Заветным словом этого бунтарства и кличем к борьбе против всех, кто трусит, кто примиряется, кто слишком осторожен, был для Томана лозунг эсеров: «В борьбе обретешь ты право свое!»
Он громил порядок, когда удел одних — каторжный труд и на родине и в плену, в то время как другие — на родине и в плену — пользуются всеми привилегиями.
От еретических слов, какие услышали солдаты из уст офицера, пламя солдатских глаз как бы застыло, они перестали дышать и открыли рты. И оцепенелость этих глаз холодком отозвалась в спине у Томана.
Но пламя всколыхнулось снова, когда Томан, опьяненный до потери самообладания, стал выкрикивать призывы:
— В бой против несправедливости и угнетения! За право и справедливость! Для всех народов! Против габсбургской Австрии! Против всех, кто унижает нас и вас даже в плену, кто готовит нам с вами в нашем собственном доме, ими разграбленном… виселицы!
Голос его бил, как струя крови из раненого сердца. Он уже не помнил себя, он был оглушен самим собой.
С болезненным и жадным наслаждением тонул он в оглушающем прибое собственных убедительных слов.
Омут, мерцающий точками глаз, игрушкой которого Томаи казался себе поначалу, постепенно успокаивался и наконец притих — ошеломленный, покорный, беспомощно подчинившийся, как укрощенный зверь.

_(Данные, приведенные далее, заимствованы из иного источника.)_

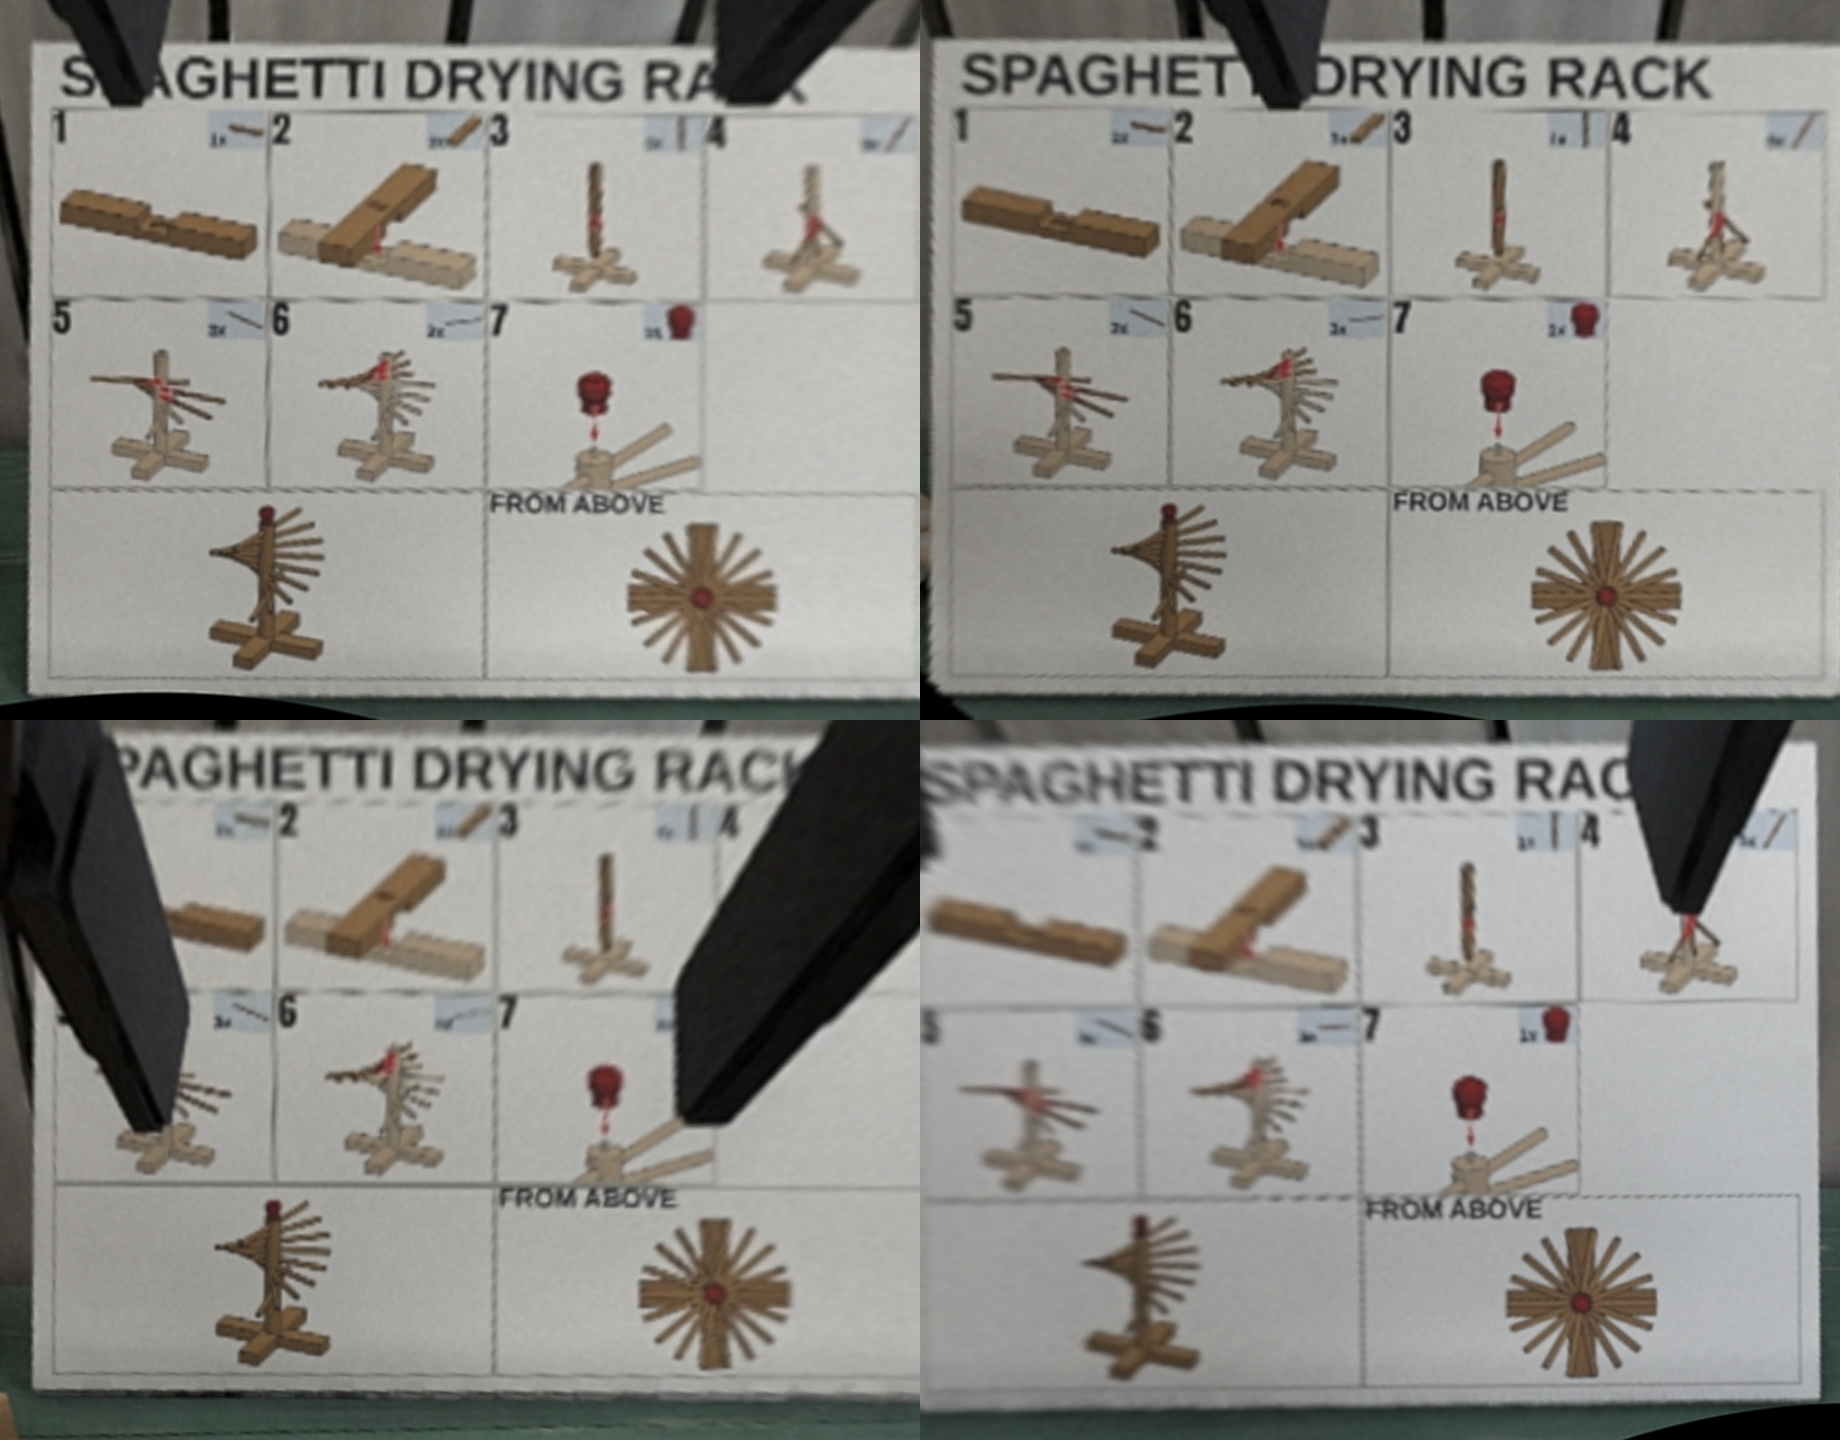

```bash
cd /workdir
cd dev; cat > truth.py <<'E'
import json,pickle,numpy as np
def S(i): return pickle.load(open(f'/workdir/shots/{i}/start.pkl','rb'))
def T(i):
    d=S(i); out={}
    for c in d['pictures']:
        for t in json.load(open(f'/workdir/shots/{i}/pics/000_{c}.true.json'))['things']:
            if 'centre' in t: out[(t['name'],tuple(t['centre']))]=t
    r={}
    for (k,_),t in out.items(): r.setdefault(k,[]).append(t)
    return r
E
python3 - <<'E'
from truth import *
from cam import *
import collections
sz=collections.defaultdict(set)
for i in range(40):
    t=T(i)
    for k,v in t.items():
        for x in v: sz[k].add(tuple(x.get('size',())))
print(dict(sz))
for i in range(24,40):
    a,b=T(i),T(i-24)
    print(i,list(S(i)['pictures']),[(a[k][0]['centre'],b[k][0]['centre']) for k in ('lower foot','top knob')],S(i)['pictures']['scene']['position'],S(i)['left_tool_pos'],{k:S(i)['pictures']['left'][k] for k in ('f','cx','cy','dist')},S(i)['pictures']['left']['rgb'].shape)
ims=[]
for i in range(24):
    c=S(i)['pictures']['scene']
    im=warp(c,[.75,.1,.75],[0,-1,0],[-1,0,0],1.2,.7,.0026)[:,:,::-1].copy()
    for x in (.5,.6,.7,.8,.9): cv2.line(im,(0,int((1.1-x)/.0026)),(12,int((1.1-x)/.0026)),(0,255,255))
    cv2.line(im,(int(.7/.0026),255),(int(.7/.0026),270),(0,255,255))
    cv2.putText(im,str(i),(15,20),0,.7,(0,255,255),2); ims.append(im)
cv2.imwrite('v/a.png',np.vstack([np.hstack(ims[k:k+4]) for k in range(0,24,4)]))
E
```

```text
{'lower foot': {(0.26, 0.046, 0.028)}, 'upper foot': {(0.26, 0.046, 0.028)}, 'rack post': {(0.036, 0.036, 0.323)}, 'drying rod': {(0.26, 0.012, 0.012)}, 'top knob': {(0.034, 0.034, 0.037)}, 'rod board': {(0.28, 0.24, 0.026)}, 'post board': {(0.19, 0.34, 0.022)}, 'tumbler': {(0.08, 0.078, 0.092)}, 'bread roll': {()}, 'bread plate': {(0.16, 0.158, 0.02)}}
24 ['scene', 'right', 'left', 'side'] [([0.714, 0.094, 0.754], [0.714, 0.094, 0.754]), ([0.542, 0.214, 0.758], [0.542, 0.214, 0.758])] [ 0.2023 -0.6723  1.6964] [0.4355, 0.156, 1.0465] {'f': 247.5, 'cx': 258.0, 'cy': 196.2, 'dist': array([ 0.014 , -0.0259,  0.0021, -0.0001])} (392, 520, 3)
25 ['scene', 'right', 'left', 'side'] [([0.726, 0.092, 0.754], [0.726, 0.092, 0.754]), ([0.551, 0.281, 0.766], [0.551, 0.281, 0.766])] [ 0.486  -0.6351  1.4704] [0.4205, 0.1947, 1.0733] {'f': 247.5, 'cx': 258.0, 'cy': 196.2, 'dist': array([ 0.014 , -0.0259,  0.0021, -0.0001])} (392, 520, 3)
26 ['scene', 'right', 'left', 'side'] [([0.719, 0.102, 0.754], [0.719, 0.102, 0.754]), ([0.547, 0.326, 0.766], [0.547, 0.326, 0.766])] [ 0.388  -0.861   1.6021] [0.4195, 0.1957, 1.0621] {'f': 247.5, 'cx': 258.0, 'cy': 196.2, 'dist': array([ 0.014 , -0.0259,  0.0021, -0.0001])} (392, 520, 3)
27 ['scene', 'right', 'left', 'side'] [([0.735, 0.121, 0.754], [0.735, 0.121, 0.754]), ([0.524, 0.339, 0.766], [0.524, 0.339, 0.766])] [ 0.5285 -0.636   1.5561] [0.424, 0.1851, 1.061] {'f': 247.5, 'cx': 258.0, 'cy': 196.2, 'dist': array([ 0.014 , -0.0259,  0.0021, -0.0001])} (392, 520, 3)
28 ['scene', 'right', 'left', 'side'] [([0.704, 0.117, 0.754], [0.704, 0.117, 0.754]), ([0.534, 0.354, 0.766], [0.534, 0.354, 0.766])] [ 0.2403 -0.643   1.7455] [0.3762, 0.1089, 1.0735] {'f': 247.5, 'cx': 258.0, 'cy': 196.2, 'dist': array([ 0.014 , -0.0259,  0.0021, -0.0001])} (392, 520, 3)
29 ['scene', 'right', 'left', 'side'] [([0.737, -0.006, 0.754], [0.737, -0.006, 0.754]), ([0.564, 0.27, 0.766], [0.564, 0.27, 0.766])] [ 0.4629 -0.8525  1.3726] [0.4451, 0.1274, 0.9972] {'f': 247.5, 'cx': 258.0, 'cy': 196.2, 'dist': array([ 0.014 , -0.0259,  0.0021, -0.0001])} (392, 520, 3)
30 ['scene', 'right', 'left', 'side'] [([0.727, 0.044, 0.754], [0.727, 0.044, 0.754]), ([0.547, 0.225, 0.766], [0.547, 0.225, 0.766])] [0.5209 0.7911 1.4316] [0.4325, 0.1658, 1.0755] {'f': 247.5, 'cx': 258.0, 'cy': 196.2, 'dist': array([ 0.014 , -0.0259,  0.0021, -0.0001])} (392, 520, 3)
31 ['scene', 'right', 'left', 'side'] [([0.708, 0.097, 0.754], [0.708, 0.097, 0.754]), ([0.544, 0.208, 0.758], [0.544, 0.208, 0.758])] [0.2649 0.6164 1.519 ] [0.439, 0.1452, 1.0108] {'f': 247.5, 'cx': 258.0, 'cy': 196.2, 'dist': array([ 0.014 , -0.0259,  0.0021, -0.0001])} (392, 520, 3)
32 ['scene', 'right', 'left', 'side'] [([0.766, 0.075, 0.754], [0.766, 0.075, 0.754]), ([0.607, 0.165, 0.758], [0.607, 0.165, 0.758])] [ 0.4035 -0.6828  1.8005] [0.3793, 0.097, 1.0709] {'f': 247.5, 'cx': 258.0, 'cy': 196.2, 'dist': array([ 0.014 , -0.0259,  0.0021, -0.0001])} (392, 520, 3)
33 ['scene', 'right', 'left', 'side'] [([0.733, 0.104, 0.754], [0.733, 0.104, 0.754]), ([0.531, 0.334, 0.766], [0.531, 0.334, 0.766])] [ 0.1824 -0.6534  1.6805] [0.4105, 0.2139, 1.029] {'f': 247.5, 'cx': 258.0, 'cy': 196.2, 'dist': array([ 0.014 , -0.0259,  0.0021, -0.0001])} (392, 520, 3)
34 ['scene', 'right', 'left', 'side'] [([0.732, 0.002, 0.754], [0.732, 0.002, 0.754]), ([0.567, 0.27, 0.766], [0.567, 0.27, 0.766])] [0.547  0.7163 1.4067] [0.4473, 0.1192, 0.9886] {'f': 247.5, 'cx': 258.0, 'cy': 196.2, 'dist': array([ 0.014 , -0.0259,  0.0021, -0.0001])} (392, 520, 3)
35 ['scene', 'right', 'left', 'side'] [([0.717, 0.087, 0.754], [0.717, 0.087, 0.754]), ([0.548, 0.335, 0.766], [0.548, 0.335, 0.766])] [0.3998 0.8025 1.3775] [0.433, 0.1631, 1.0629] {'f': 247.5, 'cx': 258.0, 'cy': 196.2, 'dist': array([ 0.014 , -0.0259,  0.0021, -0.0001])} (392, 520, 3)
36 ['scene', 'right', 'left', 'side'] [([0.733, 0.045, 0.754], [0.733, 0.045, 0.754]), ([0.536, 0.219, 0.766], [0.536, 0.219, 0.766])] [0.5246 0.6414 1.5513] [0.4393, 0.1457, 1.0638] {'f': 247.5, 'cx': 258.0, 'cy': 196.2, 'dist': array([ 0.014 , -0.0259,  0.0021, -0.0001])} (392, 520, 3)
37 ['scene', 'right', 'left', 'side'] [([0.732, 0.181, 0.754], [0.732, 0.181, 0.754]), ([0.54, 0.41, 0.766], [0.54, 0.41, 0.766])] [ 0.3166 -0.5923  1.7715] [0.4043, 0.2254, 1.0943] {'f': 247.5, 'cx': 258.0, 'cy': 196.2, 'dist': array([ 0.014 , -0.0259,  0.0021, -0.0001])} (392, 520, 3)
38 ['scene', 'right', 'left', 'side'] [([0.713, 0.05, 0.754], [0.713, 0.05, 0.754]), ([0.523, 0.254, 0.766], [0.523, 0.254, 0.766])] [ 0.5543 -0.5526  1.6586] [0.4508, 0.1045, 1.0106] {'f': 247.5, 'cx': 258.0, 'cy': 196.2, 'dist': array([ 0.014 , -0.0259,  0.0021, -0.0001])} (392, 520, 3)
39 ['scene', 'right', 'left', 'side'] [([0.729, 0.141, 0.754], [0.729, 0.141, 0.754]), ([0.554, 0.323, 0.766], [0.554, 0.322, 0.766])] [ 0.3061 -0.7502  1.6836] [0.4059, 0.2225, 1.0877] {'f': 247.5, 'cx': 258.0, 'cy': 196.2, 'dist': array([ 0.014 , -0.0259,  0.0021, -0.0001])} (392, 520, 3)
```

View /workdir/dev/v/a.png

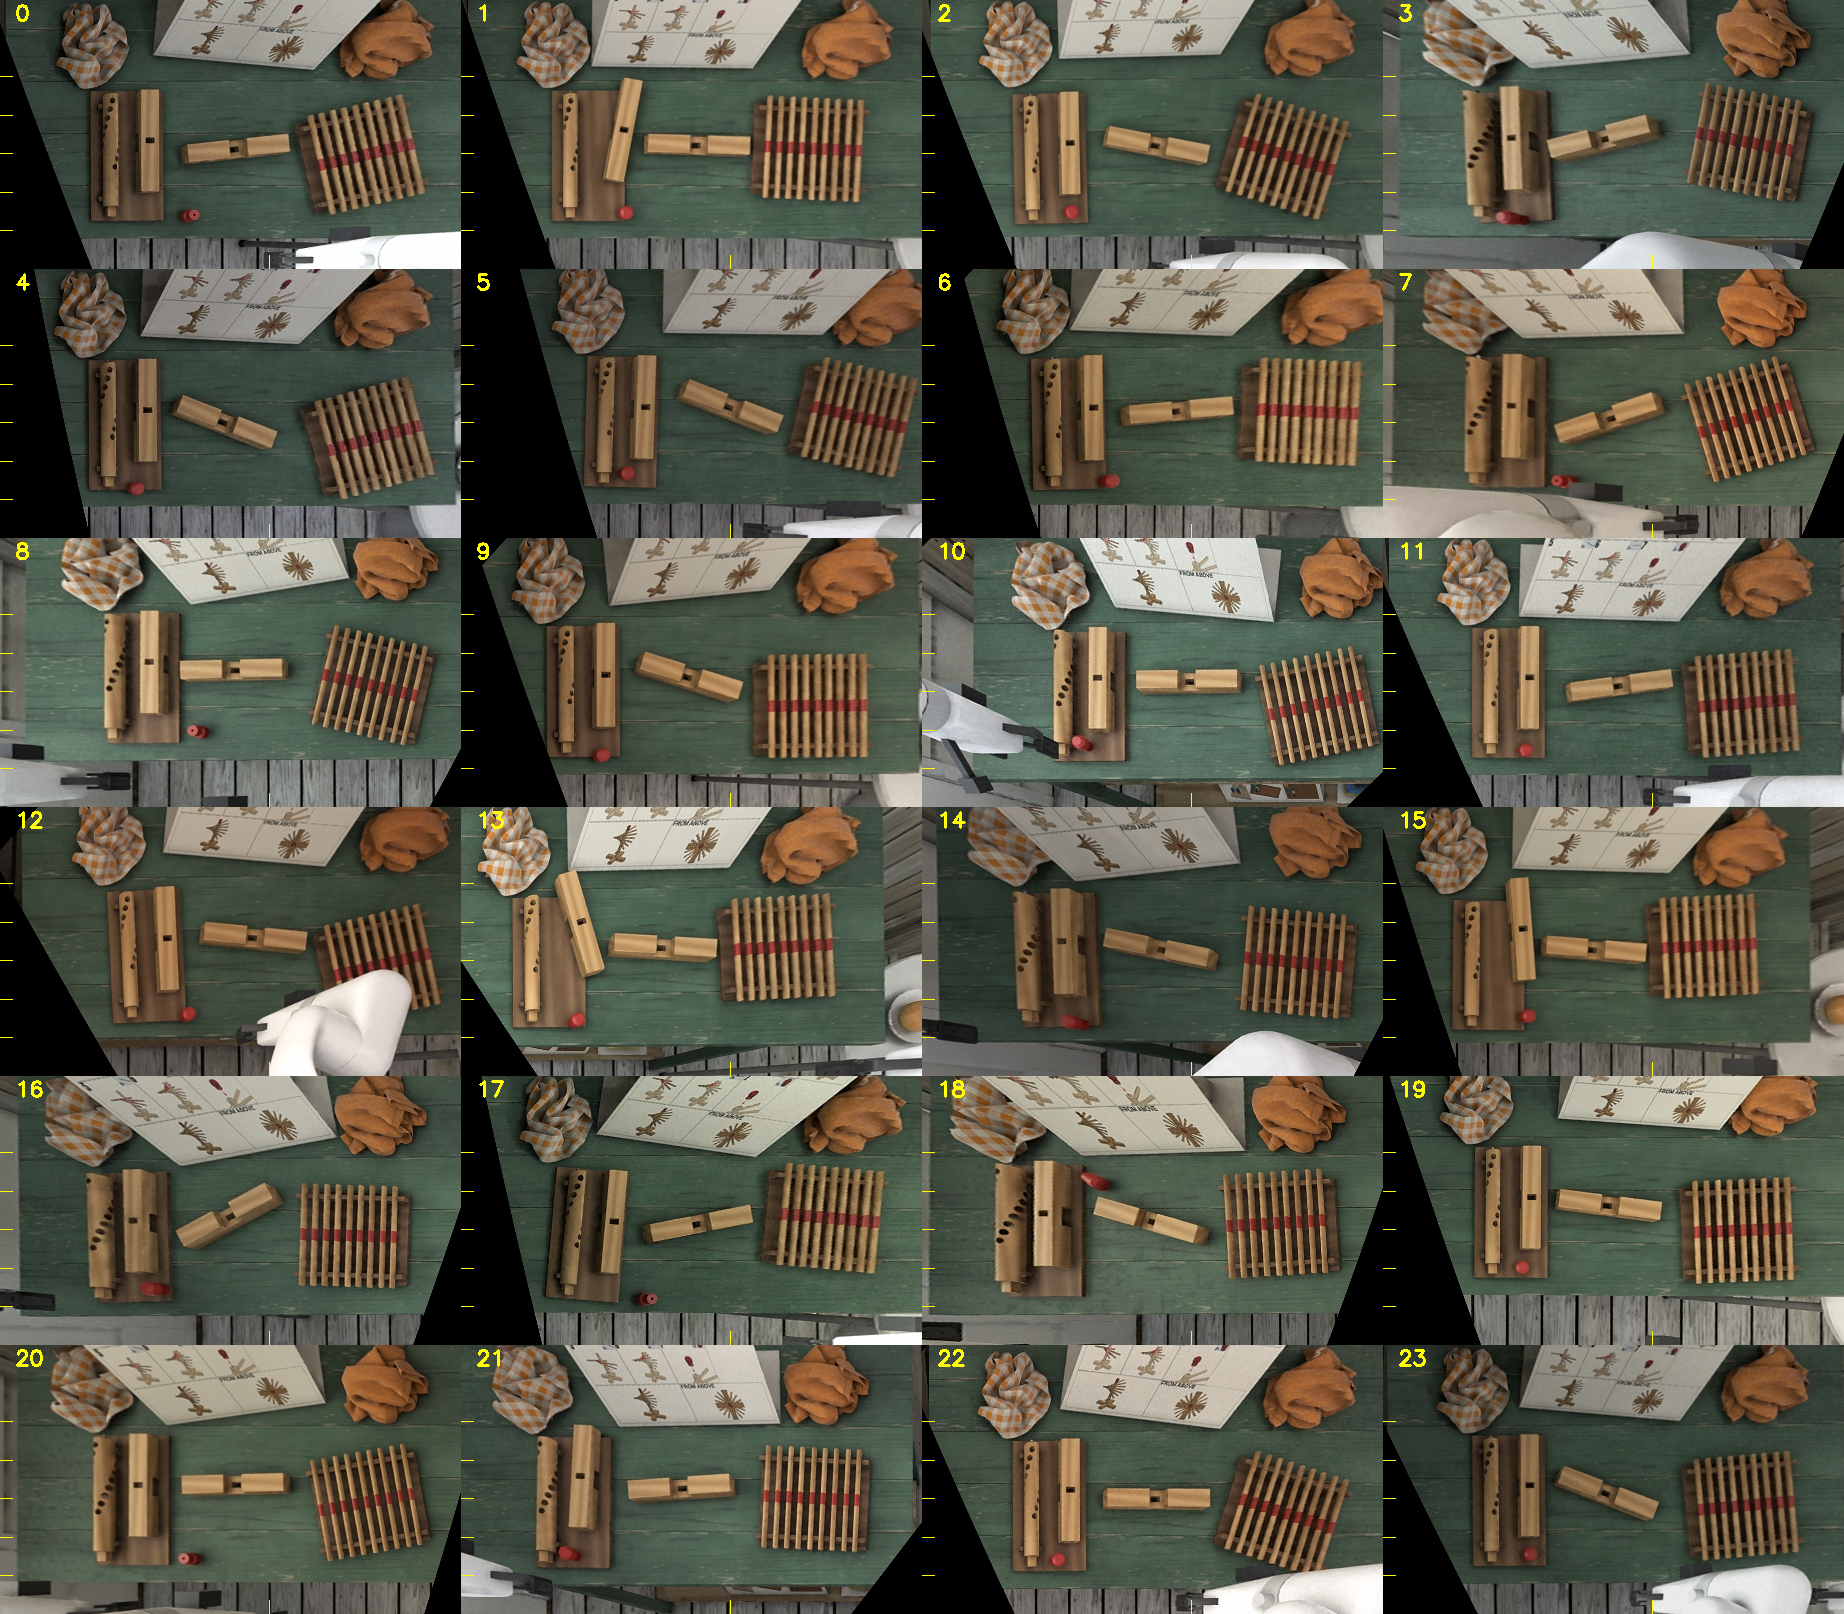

— Вот это офицер! — воскликнул кто-то из глубины нар, и трудно было понять, признание это или насмешка.
Но Томан, подхваченный вихрем собственных чувств, уцепился за брошенное слово и закричал, в каком-то опьянении, отрывисто скандируя слова:
— Я пришел к вам не как офицер! Нет нашей вины в том, что в старой Австрии судьба поставила нас над вами, в ряды привилегированных! Но вот сейчас революция, и мы срываем с себя знаки императорских приспешников! Сознательно и с гордостью мы отступаемся от общего нашего тирана!